Trick your friends into watching BlackkKlansman. It's the right thing to do
BlackkKlansman trades in stereotypes. As it follows police officer Ron Stallworth going undercover to infiltrate a Black Power group, it also sees him falling in love with the feisty radical leading it, just as predictably as if his name was Ryan Gosling. Yeah, it started out as a job, but then I fell for you! It's not the only trope. Racist, toxic masculine American abuse from older cops, the inevitable comeuppance for the worst of them and redemption for the casual bullies.
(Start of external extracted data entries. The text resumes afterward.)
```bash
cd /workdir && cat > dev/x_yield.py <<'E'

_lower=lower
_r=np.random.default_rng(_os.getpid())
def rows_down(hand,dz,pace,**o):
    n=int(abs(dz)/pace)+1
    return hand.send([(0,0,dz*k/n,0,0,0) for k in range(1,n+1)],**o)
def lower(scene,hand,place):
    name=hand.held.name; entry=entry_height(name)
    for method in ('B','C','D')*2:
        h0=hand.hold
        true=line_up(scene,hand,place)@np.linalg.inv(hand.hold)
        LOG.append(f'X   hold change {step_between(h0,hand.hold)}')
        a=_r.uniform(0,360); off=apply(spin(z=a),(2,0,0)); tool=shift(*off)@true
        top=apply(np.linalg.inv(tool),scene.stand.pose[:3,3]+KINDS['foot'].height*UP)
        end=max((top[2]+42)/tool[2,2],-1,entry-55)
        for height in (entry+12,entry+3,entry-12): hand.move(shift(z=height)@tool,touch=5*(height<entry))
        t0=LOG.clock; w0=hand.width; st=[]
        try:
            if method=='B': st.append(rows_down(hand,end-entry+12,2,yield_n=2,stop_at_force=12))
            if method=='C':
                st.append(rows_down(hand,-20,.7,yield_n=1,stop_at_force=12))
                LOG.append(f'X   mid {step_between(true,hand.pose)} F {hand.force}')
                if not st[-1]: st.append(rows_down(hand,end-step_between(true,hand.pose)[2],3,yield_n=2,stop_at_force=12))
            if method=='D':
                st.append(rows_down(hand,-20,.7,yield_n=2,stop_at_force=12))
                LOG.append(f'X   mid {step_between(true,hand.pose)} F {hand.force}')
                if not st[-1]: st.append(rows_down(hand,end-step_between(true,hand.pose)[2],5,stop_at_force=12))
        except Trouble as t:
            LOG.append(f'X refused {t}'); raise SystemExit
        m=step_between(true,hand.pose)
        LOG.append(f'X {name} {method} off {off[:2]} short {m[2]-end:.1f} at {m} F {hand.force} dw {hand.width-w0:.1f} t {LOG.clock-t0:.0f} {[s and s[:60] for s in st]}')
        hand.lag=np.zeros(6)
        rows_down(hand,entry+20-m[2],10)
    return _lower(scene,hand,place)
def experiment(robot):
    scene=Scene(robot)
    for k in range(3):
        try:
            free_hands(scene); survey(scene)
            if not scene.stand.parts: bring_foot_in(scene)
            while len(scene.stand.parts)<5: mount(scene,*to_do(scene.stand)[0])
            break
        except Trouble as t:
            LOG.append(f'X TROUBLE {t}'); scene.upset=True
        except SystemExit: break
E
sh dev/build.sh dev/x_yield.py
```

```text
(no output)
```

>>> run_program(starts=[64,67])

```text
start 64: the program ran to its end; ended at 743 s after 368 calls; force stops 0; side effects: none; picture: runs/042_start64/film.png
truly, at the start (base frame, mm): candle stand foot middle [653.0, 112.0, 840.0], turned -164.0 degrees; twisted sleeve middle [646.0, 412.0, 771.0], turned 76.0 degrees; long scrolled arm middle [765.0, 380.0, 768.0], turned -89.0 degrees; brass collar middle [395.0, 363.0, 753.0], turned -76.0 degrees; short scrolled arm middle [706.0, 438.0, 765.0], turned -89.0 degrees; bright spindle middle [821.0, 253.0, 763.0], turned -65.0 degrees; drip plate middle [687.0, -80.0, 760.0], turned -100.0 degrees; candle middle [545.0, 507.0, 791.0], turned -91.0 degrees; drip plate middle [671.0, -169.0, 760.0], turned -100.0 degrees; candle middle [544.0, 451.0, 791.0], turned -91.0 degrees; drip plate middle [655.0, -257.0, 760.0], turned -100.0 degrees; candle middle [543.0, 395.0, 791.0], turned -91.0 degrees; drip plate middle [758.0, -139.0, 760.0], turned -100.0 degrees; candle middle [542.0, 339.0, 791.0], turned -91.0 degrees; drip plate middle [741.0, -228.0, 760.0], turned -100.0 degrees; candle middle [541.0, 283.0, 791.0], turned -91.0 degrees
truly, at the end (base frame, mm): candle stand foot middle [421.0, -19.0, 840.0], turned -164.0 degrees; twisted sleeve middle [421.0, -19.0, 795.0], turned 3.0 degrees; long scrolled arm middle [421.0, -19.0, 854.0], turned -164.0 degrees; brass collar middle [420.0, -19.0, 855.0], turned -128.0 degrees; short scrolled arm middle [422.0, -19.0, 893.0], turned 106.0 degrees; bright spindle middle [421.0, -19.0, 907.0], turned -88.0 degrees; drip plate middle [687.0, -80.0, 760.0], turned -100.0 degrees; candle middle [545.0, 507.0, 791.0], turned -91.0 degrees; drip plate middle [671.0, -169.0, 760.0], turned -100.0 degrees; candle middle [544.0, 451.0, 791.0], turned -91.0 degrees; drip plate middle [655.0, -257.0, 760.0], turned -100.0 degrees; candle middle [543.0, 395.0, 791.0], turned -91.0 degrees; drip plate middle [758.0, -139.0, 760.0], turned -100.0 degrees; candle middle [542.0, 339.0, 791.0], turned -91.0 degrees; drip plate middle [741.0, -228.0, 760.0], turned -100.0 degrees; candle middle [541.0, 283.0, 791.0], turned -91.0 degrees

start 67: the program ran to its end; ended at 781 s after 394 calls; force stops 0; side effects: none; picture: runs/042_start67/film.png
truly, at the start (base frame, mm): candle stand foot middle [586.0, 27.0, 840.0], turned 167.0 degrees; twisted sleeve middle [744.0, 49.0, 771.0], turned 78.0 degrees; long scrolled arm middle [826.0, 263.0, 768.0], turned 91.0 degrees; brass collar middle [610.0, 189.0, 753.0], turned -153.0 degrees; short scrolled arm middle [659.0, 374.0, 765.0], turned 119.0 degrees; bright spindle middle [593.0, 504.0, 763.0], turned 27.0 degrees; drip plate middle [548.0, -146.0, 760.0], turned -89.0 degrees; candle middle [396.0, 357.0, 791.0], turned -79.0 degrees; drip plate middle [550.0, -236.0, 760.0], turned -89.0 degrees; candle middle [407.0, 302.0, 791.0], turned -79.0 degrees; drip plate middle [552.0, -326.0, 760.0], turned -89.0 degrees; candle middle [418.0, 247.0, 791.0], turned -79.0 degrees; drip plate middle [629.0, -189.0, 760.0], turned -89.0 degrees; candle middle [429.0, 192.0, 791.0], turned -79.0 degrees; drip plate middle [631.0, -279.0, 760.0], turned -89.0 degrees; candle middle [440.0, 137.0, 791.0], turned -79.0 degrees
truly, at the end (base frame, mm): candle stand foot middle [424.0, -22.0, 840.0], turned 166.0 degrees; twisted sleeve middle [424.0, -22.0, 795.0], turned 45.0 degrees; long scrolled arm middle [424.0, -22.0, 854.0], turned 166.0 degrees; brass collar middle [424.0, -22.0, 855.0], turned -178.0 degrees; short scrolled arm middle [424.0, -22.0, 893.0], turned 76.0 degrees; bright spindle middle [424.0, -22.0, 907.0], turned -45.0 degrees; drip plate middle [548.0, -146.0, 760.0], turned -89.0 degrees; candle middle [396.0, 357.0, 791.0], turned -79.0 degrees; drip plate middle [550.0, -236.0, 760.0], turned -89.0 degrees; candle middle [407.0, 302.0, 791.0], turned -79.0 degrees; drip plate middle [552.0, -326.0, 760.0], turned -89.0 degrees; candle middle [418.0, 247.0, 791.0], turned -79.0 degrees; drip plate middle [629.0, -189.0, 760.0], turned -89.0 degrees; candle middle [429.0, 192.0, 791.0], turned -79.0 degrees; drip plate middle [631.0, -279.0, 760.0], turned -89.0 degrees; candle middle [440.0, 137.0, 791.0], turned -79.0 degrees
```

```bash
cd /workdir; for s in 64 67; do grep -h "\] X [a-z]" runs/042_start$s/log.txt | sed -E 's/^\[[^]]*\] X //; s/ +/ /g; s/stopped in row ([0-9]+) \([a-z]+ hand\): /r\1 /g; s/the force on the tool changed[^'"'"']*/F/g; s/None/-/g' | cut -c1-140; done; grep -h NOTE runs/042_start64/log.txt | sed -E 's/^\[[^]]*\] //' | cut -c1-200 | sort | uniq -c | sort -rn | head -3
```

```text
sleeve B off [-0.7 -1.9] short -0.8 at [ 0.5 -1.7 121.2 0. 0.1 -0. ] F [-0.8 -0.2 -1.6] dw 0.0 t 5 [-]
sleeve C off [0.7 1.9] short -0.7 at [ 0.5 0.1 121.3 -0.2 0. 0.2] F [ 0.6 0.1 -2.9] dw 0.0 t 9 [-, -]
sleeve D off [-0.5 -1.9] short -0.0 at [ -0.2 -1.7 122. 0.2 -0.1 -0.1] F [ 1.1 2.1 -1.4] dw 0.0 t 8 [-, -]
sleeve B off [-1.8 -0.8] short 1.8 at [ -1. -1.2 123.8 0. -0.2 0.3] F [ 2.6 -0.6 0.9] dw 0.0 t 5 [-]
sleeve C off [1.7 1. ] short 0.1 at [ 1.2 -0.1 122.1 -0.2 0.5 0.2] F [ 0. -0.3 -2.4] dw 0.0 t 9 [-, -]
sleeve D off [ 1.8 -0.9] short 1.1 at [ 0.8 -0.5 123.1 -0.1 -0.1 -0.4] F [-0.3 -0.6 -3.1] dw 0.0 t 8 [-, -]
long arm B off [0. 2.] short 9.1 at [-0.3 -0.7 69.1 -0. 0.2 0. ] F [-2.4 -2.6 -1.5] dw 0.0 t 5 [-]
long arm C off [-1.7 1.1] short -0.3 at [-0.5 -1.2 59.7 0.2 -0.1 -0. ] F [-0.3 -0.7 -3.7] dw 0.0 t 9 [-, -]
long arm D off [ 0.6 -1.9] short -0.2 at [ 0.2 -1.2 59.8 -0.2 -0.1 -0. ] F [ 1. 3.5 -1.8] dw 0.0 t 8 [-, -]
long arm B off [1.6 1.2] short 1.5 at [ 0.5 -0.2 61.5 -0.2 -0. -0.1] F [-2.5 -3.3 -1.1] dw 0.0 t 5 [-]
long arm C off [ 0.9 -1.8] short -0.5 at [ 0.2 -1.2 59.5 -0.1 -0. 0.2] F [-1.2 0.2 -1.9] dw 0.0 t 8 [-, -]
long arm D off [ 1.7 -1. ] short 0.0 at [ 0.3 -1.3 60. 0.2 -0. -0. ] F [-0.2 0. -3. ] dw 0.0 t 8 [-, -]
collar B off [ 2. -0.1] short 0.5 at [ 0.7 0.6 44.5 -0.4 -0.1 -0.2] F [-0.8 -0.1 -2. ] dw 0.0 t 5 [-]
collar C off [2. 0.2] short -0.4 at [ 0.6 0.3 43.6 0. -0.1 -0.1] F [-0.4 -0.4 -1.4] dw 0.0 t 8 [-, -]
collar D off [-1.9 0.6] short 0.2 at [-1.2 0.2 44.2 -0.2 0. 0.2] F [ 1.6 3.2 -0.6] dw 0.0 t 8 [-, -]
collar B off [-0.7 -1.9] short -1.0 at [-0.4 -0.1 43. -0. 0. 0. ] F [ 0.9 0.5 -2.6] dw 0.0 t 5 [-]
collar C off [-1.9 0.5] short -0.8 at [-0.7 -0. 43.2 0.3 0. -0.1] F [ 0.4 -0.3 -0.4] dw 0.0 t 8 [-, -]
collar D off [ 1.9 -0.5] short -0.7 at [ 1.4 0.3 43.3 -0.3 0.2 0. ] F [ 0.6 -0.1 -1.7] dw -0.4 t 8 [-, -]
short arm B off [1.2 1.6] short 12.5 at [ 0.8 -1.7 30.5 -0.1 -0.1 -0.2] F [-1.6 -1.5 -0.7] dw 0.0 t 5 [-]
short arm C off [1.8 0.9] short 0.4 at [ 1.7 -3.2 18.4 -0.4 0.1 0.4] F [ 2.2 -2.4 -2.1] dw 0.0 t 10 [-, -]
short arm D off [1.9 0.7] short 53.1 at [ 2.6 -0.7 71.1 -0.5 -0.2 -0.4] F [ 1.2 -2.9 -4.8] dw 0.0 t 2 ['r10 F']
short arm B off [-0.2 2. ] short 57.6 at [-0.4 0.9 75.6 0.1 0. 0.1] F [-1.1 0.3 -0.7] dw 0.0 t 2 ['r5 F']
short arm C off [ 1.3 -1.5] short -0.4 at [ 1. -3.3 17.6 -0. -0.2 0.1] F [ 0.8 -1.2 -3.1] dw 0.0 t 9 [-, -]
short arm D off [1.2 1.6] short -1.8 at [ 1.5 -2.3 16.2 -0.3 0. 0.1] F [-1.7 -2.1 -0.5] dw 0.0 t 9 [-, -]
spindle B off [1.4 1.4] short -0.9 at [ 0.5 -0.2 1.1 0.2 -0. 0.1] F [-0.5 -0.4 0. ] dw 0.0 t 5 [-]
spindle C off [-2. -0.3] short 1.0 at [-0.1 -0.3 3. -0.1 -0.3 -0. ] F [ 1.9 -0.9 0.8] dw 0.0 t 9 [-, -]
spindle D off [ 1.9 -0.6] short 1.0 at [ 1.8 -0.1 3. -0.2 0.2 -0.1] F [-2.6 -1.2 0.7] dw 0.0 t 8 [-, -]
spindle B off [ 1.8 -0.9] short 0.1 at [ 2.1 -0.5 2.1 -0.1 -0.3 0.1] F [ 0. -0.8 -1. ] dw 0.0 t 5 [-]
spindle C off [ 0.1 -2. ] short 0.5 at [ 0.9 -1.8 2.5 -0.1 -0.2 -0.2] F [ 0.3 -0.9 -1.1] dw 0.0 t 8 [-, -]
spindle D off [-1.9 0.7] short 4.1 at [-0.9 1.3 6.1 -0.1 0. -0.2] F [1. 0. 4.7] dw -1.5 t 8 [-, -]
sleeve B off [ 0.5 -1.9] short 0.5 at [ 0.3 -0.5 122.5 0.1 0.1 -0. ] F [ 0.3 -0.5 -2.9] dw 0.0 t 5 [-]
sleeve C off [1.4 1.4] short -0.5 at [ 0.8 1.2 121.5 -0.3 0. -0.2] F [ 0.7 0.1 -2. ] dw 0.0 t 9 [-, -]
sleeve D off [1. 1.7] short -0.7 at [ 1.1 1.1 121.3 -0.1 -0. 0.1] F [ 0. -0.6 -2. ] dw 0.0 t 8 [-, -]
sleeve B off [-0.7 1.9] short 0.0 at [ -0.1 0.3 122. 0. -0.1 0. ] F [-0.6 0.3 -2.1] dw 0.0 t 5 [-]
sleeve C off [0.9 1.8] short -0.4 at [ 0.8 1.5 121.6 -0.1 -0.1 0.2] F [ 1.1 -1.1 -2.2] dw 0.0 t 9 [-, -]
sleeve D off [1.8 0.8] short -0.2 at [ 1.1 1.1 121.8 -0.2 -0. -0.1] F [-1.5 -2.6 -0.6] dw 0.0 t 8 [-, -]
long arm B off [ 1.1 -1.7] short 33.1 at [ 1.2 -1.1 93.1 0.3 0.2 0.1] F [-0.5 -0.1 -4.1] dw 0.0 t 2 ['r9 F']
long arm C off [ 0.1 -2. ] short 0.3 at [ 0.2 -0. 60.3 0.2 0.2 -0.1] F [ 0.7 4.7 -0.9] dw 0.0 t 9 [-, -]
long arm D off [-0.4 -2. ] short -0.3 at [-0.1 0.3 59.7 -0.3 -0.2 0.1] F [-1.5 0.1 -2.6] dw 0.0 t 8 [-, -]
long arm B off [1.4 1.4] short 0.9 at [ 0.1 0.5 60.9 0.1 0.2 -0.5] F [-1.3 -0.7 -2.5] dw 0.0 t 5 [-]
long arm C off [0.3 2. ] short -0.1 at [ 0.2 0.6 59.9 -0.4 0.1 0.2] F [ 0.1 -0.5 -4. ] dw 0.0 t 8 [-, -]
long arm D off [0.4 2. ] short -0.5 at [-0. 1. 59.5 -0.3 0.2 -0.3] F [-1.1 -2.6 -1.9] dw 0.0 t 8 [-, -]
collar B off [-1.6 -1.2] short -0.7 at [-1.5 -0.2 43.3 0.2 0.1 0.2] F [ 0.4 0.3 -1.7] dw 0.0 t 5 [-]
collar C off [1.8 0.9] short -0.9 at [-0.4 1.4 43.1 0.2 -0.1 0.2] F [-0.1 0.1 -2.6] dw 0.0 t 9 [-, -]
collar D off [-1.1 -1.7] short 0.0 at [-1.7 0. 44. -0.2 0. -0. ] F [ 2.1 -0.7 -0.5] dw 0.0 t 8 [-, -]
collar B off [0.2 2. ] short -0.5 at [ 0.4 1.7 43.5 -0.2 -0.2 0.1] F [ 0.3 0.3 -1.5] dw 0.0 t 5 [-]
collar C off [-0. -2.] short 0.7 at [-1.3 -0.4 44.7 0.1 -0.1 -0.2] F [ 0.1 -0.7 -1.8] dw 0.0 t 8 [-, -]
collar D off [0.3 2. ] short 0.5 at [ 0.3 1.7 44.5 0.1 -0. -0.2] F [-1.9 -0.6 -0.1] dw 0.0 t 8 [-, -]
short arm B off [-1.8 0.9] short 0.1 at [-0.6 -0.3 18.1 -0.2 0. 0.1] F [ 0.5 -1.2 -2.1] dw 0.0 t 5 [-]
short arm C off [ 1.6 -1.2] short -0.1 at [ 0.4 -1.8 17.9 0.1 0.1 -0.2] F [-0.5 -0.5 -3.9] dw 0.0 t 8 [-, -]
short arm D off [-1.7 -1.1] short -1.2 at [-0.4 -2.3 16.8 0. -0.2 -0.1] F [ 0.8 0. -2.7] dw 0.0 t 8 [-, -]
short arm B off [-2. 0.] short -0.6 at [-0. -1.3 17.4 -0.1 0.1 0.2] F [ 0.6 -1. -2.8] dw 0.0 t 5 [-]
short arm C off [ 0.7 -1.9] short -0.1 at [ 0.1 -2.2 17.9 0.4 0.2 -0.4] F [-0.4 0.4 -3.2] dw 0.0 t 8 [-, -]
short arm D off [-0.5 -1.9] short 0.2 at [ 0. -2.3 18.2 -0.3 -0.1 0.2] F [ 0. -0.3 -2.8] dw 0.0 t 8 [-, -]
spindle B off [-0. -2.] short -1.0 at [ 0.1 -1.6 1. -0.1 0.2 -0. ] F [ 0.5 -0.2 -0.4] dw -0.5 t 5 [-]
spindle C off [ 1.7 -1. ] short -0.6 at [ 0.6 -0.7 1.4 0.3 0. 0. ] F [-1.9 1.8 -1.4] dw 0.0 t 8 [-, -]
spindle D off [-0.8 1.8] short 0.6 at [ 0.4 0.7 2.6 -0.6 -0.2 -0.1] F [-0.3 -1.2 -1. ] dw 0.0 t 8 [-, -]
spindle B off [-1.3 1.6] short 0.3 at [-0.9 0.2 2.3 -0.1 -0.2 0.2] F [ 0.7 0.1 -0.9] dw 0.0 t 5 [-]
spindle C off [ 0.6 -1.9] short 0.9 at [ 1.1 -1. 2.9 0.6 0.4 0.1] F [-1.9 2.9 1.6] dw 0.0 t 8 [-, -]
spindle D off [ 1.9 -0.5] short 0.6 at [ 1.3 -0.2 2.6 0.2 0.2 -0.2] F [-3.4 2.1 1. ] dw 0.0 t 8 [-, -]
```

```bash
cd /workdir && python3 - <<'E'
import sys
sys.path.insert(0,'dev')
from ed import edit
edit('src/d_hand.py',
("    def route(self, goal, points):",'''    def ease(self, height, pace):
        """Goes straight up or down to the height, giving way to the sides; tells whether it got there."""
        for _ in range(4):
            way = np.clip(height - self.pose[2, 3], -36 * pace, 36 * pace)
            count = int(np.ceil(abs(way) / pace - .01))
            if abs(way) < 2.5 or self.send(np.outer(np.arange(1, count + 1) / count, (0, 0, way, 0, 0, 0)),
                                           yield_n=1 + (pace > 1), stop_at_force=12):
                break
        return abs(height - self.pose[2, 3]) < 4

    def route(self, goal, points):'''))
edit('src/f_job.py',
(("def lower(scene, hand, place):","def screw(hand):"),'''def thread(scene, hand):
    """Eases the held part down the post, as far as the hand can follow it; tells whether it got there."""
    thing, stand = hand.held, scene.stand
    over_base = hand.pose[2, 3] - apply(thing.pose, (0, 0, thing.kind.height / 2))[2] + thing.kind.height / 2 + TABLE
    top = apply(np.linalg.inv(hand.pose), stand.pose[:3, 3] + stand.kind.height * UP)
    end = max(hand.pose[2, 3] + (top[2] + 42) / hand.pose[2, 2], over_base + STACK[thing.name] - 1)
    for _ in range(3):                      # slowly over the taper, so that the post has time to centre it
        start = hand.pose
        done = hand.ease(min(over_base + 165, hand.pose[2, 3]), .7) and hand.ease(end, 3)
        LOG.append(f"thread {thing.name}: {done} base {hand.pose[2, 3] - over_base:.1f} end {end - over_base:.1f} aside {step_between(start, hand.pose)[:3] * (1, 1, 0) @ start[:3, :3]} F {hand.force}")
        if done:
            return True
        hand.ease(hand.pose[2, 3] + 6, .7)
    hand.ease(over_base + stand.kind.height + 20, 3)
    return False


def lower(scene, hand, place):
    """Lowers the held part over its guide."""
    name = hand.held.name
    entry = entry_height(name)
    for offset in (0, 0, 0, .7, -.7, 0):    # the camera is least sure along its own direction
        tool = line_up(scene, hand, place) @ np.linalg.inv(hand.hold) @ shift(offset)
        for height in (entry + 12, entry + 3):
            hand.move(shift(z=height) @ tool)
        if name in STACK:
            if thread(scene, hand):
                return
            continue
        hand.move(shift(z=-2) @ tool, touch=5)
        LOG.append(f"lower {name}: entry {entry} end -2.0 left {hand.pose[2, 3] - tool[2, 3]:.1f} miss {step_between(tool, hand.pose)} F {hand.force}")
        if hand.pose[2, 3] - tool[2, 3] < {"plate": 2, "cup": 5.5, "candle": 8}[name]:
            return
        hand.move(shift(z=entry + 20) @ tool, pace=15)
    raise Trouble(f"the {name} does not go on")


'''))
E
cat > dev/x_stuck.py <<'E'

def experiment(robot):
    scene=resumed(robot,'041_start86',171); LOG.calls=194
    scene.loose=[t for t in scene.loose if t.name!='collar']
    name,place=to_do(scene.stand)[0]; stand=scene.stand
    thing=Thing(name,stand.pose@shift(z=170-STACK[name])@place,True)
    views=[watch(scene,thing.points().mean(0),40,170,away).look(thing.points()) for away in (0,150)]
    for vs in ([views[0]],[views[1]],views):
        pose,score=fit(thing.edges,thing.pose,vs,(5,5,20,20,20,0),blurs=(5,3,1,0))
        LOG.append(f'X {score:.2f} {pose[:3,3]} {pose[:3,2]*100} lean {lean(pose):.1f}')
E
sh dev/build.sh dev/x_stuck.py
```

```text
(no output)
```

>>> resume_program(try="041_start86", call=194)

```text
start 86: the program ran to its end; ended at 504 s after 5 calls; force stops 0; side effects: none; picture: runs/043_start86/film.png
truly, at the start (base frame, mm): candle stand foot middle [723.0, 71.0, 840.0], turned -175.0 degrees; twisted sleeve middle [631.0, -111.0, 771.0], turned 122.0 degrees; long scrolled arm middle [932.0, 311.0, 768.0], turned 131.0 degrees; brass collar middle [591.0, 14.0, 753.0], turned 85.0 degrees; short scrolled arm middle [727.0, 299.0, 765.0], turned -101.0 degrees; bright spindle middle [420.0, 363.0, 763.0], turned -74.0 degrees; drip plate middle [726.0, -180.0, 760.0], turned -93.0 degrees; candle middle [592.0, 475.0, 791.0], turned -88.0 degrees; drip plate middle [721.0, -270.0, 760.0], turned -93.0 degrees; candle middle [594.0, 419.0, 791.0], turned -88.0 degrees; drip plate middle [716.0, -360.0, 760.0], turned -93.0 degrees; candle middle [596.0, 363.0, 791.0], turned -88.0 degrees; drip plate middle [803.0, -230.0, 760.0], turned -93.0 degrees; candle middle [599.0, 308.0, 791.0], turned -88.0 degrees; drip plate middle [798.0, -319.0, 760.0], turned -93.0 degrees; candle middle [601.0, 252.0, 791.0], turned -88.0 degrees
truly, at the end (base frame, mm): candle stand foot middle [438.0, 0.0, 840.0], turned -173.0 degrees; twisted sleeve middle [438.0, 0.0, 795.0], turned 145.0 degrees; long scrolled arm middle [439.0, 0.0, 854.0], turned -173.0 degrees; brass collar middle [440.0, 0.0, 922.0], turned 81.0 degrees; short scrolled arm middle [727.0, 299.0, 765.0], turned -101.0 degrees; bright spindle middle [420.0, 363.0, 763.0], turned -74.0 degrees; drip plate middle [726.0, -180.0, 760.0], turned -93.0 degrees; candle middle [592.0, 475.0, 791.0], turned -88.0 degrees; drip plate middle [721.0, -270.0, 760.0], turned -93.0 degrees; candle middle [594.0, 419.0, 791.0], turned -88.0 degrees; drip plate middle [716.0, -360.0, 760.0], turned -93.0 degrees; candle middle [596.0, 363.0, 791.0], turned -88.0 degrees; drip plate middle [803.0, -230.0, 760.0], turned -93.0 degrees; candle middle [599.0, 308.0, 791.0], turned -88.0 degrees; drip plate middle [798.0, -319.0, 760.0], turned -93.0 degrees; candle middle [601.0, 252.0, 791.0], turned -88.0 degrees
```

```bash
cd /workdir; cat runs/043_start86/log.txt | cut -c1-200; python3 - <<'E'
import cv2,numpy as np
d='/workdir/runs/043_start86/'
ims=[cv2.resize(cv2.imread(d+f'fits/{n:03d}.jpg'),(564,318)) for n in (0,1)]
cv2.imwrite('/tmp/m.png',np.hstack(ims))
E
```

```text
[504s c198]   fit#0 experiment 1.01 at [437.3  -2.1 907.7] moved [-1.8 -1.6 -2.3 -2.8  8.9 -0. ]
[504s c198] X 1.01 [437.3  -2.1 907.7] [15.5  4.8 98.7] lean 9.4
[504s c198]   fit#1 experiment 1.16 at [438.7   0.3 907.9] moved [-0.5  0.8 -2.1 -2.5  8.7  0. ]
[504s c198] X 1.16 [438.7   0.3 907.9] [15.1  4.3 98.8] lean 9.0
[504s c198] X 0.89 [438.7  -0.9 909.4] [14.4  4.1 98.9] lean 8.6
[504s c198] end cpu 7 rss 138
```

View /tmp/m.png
The tropes keep coming, thick and fast enough to keep a mainstream, unwoke audience munching on its popcorn while the message of the movie slips sneakily up their coke-straws and into the bloodstream. That's why you need to get your friends to watch the film. Lure them in with the fun parts. Let the movie do the rest.
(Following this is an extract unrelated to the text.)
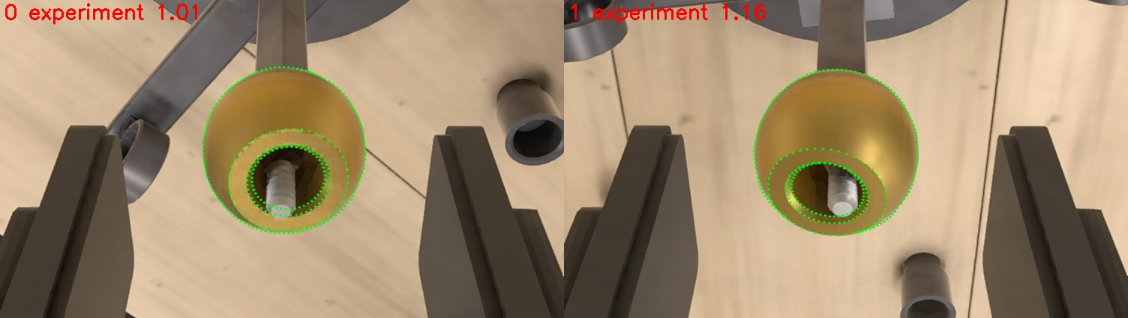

Stallworth, his department's first black cop, isn't primarily interested in the Black Power movement. Almost by accident, he infiltrates the local chapter of the Ku Klux Klan. Cue the laughs – and there are many of them – but Blazing Saddles this ain't. The stereotypes BlackkKlansman plays with are not the classics of lazy (even liberal) racism. No whiteface for Lee. Not a single comedy-violent elderly black woman and a striking absence of "Sheeeeeit!" It would be easy for a film like this, even with its ideological ambitions, to become part of the problem in trying to get people to address it. Praise God Spike Lee made it. It may reference the blaxploitation films of its era, but it never falls into their traps.
Instead, tropes are used and tropes are destroyed. The longsuffering Klan wife, with her patriarchally thwarted intelligence and apple pie sweetness is not a hero, because not all oppressed people are good. The black couple at the heart of the film's romantic storyline do not agree on politics, because black society is every bit as diverse as white society. Stallworth's captain is not universally racist and unreasonable, but neither is he interested in challenging the status quo. Because that's what racism is. Banal. Lazy. As invisible, most of the time, as it is violent and oppressive.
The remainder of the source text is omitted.